近年、ChatGPTへの注目が高まり、AI技術を業務に活用する企業が増えています。中でも「生成AI」は、新しいコンテンツを簡単に作成できるAI技術として、業界を問わず広く利用されています。生成AIを活用すれば、業務効率化やアイデアの創出につながり、社内の生産性向上に大きく貢献するでしょう。

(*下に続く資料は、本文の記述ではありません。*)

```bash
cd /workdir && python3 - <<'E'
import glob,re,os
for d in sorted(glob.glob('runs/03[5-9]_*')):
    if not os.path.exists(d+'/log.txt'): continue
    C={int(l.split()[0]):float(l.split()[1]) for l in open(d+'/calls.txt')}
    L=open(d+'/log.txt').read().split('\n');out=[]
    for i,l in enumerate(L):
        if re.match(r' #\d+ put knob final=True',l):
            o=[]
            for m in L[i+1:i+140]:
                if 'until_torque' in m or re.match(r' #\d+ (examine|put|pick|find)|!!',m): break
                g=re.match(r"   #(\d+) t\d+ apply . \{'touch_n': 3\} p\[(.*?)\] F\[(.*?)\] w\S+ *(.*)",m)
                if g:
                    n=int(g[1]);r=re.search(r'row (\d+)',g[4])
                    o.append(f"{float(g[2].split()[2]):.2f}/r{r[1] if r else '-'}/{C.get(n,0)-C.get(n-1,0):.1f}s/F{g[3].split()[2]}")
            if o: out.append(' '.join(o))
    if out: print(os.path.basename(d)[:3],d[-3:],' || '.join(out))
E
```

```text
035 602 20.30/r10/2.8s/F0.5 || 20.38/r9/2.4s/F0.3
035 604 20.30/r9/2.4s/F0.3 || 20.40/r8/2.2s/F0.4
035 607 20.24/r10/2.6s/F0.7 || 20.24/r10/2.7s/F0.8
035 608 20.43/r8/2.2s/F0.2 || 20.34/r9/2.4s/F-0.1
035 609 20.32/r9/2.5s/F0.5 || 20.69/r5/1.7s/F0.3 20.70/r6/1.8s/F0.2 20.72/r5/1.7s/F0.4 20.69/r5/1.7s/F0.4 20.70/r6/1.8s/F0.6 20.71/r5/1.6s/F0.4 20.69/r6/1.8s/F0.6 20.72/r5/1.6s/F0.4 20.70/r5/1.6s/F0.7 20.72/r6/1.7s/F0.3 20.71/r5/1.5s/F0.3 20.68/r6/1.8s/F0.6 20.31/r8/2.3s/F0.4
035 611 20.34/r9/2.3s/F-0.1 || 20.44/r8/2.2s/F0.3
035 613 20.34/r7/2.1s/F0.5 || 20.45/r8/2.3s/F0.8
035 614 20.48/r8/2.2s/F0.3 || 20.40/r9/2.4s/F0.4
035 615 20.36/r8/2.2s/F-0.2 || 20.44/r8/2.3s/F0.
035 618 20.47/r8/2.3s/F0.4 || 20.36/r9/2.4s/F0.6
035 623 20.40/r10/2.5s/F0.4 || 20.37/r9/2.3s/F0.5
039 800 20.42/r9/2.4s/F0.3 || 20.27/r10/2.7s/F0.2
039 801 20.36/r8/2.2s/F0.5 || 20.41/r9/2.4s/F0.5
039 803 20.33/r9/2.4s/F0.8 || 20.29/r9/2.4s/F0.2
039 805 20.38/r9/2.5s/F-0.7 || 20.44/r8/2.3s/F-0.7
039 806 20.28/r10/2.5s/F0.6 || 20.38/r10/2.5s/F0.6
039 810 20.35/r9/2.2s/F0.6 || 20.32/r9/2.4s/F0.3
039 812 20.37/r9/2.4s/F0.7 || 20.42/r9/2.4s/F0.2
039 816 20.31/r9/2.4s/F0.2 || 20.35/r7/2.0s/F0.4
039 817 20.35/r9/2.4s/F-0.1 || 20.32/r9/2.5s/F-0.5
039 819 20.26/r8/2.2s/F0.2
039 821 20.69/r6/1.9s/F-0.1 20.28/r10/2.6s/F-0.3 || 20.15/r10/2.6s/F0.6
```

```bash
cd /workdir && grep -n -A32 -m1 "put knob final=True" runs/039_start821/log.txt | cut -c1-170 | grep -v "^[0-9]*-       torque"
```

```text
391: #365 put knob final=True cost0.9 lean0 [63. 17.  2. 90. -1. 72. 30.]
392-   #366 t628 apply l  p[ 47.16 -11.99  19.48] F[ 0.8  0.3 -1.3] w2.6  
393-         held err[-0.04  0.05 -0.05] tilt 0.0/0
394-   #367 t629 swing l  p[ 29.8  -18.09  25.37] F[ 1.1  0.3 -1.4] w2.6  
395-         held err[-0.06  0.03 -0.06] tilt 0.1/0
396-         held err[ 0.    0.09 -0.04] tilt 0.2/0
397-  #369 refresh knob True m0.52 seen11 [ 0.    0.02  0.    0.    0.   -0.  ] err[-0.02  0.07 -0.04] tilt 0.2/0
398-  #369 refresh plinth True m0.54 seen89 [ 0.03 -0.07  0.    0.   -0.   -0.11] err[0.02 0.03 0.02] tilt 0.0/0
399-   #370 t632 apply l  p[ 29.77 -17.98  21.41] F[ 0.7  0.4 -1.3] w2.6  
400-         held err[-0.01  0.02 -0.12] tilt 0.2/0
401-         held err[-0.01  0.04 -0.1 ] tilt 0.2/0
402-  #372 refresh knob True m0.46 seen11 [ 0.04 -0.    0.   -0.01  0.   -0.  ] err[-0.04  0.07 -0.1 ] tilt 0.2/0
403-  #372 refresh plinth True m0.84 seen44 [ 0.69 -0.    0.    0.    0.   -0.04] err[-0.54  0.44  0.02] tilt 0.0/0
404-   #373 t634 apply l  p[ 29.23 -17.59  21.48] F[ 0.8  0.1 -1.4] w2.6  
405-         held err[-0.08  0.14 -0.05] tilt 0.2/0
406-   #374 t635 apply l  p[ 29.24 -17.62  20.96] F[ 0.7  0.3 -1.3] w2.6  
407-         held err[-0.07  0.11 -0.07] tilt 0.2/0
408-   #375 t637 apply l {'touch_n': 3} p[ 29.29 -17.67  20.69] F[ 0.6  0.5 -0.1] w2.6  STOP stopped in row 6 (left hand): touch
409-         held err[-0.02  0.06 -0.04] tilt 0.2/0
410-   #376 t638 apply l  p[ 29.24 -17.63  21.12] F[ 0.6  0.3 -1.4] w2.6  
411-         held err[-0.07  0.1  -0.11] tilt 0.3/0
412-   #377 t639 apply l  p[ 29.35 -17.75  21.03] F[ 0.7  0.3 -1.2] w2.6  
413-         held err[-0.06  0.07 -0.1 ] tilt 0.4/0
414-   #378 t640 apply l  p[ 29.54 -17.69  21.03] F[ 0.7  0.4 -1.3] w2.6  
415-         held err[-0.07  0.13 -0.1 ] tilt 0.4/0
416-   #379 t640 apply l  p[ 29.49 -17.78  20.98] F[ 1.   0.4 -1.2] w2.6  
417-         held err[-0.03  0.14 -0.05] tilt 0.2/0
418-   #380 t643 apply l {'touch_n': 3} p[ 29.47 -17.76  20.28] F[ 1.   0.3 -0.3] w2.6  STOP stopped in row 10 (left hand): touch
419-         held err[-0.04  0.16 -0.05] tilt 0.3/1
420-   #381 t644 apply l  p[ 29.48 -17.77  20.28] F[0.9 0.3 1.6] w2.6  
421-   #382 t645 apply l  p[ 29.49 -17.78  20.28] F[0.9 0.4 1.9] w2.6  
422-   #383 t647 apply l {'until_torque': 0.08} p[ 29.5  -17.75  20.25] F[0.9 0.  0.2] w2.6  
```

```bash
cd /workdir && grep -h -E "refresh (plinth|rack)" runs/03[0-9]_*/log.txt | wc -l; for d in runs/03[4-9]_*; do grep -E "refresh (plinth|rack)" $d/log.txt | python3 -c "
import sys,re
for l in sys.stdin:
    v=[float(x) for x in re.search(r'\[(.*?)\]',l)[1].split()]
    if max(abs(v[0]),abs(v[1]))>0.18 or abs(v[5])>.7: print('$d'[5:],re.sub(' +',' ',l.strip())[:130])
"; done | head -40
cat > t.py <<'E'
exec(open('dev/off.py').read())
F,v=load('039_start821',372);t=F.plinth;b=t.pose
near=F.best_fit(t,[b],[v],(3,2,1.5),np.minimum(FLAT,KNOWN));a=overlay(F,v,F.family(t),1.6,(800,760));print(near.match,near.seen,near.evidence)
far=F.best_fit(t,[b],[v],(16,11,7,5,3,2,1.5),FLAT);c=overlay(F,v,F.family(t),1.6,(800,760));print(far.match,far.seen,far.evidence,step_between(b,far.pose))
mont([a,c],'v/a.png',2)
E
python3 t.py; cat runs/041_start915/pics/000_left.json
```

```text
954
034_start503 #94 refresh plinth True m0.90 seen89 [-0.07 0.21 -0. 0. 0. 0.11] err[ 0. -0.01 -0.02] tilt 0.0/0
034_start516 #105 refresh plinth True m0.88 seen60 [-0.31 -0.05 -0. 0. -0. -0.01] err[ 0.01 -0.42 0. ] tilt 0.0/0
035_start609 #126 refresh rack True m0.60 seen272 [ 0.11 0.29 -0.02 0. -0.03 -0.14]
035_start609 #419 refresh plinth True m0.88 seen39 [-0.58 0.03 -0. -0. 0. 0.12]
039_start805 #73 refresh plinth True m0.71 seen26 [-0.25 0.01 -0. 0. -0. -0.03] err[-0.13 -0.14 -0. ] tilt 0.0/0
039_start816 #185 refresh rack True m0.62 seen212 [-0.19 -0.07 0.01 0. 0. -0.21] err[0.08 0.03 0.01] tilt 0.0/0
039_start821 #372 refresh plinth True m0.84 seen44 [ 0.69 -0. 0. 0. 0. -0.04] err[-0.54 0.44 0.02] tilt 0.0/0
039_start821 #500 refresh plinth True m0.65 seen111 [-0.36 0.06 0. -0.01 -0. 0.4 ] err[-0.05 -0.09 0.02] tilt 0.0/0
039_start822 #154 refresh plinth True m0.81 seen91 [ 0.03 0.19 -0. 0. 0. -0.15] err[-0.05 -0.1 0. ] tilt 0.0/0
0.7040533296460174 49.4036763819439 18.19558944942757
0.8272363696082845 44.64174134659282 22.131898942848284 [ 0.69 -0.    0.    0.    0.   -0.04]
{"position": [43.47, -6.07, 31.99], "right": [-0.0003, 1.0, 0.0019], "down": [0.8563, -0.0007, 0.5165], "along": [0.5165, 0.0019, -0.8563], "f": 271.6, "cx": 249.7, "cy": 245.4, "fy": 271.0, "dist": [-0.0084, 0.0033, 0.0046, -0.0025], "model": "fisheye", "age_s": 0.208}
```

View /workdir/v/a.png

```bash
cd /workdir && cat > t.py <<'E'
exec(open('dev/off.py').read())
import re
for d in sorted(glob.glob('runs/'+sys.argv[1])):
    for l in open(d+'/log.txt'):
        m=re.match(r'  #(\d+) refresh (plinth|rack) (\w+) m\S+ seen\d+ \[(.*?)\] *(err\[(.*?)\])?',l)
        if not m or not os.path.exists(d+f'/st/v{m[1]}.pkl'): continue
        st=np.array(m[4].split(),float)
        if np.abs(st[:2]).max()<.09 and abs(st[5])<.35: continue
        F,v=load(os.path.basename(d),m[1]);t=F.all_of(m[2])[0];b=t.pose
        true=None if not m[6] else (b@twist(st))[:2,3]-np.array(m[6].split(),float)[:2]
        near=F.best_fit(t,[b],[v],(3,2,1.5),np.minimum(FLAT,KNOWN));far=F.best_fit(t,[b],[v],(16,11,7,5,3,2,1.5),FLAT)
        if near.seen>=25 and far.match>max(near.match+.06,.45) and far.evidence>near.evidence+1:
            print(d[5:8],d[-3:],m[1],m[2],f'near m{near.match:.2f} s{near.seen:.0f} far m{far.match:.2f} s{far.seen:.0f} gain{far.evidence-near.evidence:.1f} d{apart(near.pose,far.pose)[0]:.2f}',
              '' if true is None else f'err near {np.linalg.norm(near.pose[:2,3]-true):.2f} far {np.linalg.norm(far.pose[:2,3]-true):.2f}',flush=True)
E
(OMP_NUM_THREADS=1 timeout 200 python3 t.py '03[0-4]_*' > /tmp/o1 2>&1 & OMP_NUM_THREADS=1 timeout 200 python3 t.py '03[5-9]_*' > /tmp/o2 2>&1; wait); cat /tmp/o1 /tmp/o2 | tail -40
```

本記事では、生成AIの概要やできること、生成AIでできないこと、生成AIに用いられているモデル、活用できる業務例、メリット、注意点、活用事例を解説します。生成AIについてわかりやすくまとめている内容になっているので、ぜひ最後までご覧ください。
生成AIとは自動で新たなコンテンツを作り出す技術
生成AIとは、膨大な量のデータから学習して、オリジナルのコンテンツを生成する技術です。AIを駆使してクリエイティブな成果物を生み出せるのが特徴で、画像や動画、テキスト、音声、プログラミングのコードなどのあらゆるものを短時間で生成できます。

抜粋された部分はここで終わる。